Hipocrisias históricas



Hipocrisias históricas




Acho uma grande hipocrisia quando ouço alguém dizer que não admira o patrimônio histórico que foi edificado por mãos escravas. Tudo deve ser analisado dentro de um contexto maior e as ações humanas não podem ser dissociadas de seu tempo.

As práticas de trabalho escravo na atualidade são sempre desprezíveis, pois rebaixam o ser humano a condições degradantes, acabam com sua dignidade e o expõem a riscos absurdos. Mas o mesmo não se pode dizer, por exemplo, de um muro de pedras ou de uma igreja construídos no século dezoito, pois dentro da atualidade histórica daquela época, isso era perfeitamente normal.

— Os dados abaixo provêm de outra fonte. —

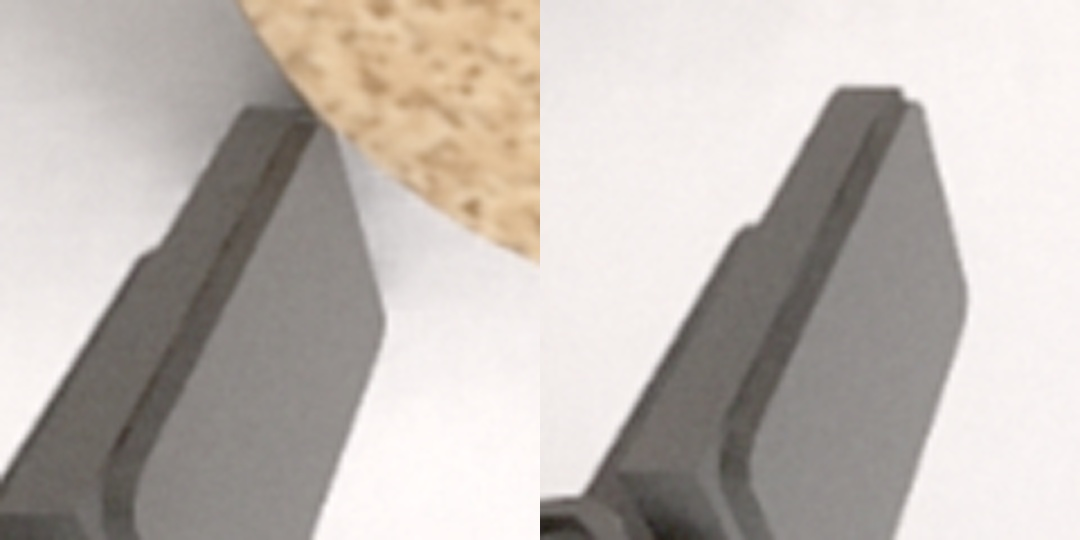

Há muitas pessoas que julgam os personagens históricos com os pesos e as medidas atuais. Mas e se essas mesmas pessoas pudessem ser transportadas para aquele distante tempo, será que se comportariam diferente? Se eu fizesse essa pergunta a quem merece ouvi-la, possivelmente ouviria que jamais se utilizaria dos cativos para se enriquecer.


Então, voltou a perguntar o porquê de comprarmos produtos fabricados na China, se constantemente somos informados pela mídia que naquele país se usa trabalho escravo de prisioneiros? E que dizer das fazendas brasileiras que são flagradas na exploração de mão de obra sem remuneração alguma? Por que não exigir das autoridades um selo de controle do trabalho escravo?

A sociedade mineradora do século dezoito somente existiu porque havia o escravo para resguardá-la. Personalidade tão importante quanto o mais influente político da época, não fosse o africano aprisionado e este país teria tomado outro rumo. É de fato muito triste conhecer a fundo a história dos cativos negros, mas isso não tira o esplendor e a beleza de uma obra edificada por suas mãos, ainda que banhadas em sangue.

Um aviso, portanto, aos que se limitam a ver o erro nos atos alheios: cuidem de trabalhar por um mundo melhor e para isso basta ser uma pessoa de seu tempo. Chega de hipocrisias históricas.